Summary judgment is not appropriate on this record. The record may be interpreted to find that Defendants (even after the 12-week FMLA leave period) treated Plaintiff as on FMLA leave and both implied to him and recorded in company paper work that he was properly on FMLA leave. ( See Pl.'s Ex. 1 at 17, 18, 45, 83, 94; Pl's Ex. 3; Pl.'s Ex. 4 at 31, 38, 68; Pl.'s Ex. 6; Pl.'s Ex. 7 at 9 20.) The record may also be interpreted to equitably estop Defendants from denying that the company-authorized FMLA leave period had been extended in favor of Plaintiff given the company records, communications and failure to warn Plaintiff of the expiration of FMLA leave. See Dormeyer v. Comerica Bank-Illinois, 223 F.3d 579, 582 (7th Cir. 2000) (citing cases); Kosakow v. New Rochelle Radiology Assocs., P.C., 274 F.3d 706, 724-27 (2nd Cir. 2001). As such, there is a genuine issue of material fact as to whether during the purported extended FMLA leave period said Defendants interfered with Plaintiff's exercise of FMLA rights as regarding him, without sufficient prior notice or instruction, as absent without leave and terminating him. THEREFORE, IT IS HEREBY ORDERED that Defendants June Stevens, Pamela Price and Jeff Long's Motion to Dismiss or, in the Alternative, for Summary Judgment (Dkt. No. 4) is DENIED.
Defendants' Motion also raised an abstention argument. That argument is properly rejected for the reasons given at page 3 of Plaintiff's Response — Colorado River abstention cannot apply in the absence of a competing state suit. Also, as noted above, Defendants' argument that this suit is redundant of the earlier filed suit is simply mistaken and looks past the different allegations presented in this suit.
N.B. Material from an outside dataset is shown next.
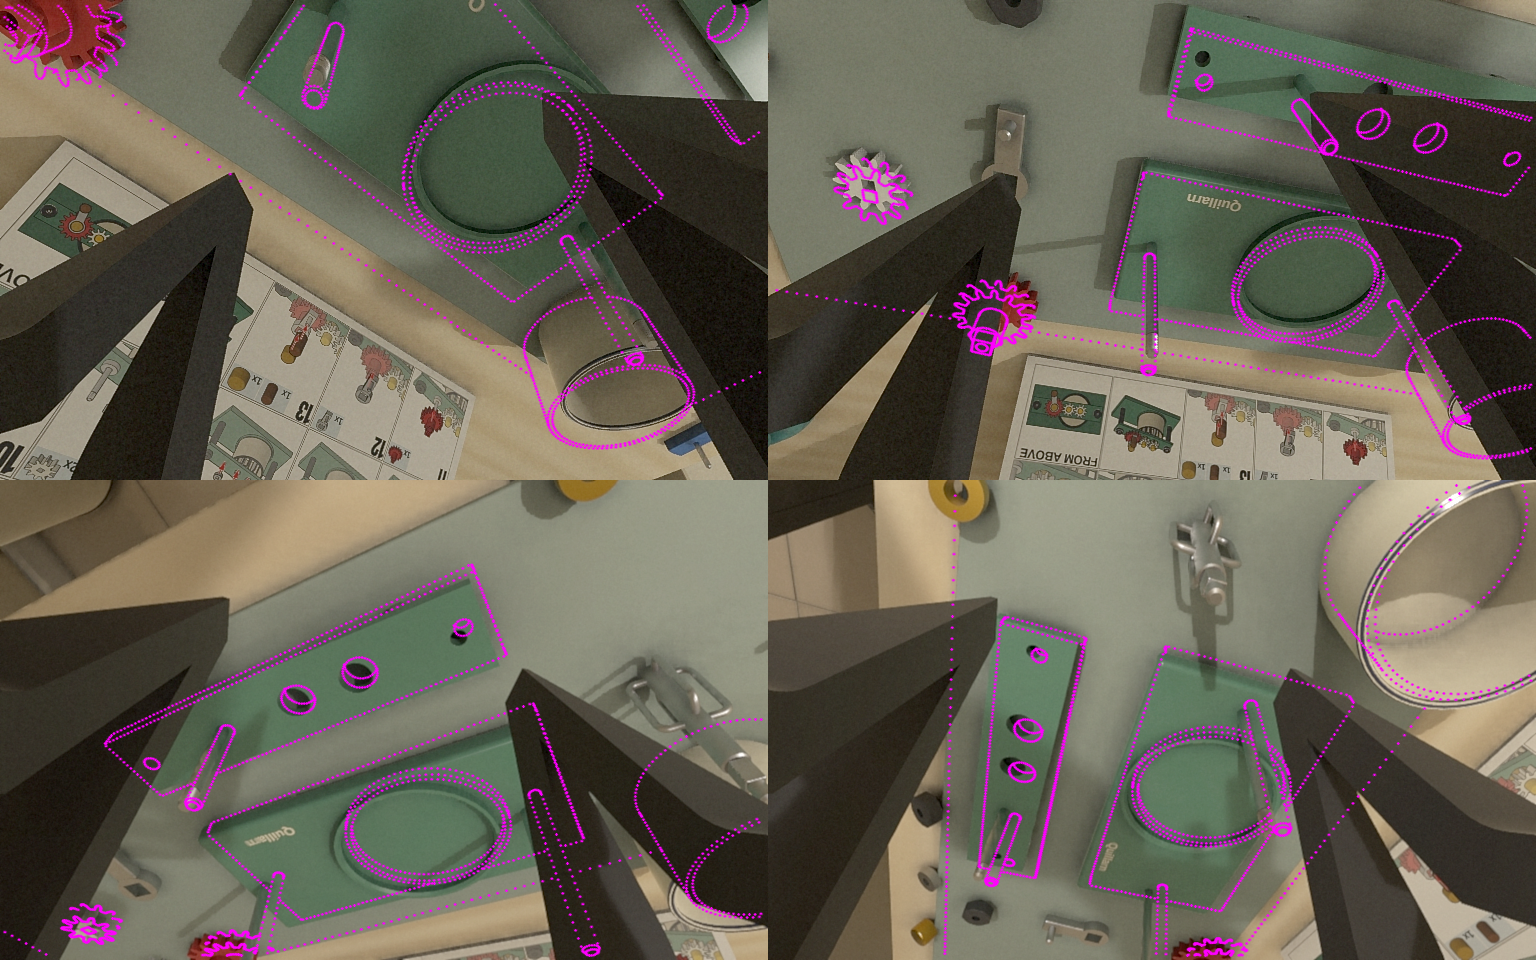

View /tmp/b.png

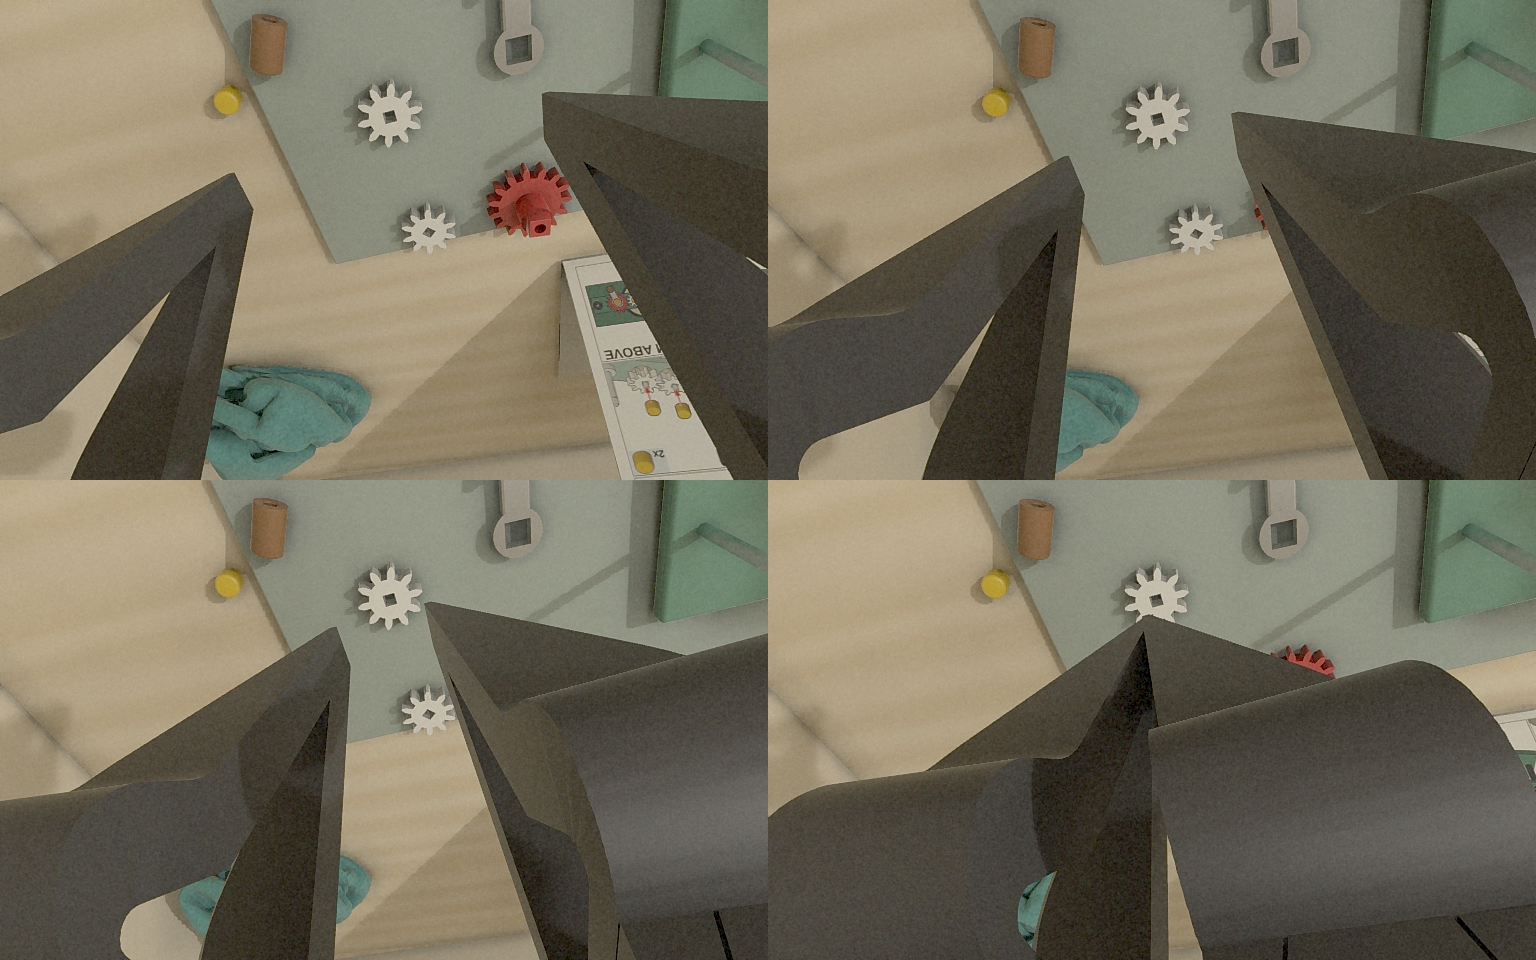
Defendants have also argued that equitable estoppel may not apply because it was not sufficiently pled in the Complaint. This is false in that the factual circumstances giving rise to this theory are sufficiently asserted in paragraphs 8 through 12 of the Complaint, and the Court reads those factual allegations as asserting the equitable estoppel theory. Also, it is noted that this determination is made early in this suit so that Defendants have ample time to prepare to defend against this theory. The case of Tucker v. Union of Needletrades, Industrial, 407 F.3d 784, 787 (6th Cir. 2005), allowed the rejection of an equitable estoppel theory when it was not adequately pled and when the motion for summary judgment was filed some two years after the complaint ( i.e., close to trial) — circumstances which are not present here.
Defendants Stevens and Price have potential liability in that they directly were responsible for Plaintiff's termination. Defendant Long did not directly participate in the decision to terminate Plaintiff, but nevertheless has potential liability due to his role in record keeping, his failure to sufficiently inform Plaintiff that the company was not authorizing an extended FMLA leave as to the days for which Plaintiff was regarded as absent without leave, his failure to inform Plaintiff of the nature of his FMLA rights, his failure to provide clear instructions to Plaintiff regarding the exercise of FMLA rights, and his failure to authorize implicitly promised FMLA leave. See Saroli v. Automation Modular Components, Inc., 405 F.3d 446, 454-55 (6th Cir. 2005); Wilkerson v. AutoZone, Inc., 152 Fed. Appx. 444, 449 (6th Cir. Oct. 17, 2005); 29 C.F.R. § 825.220.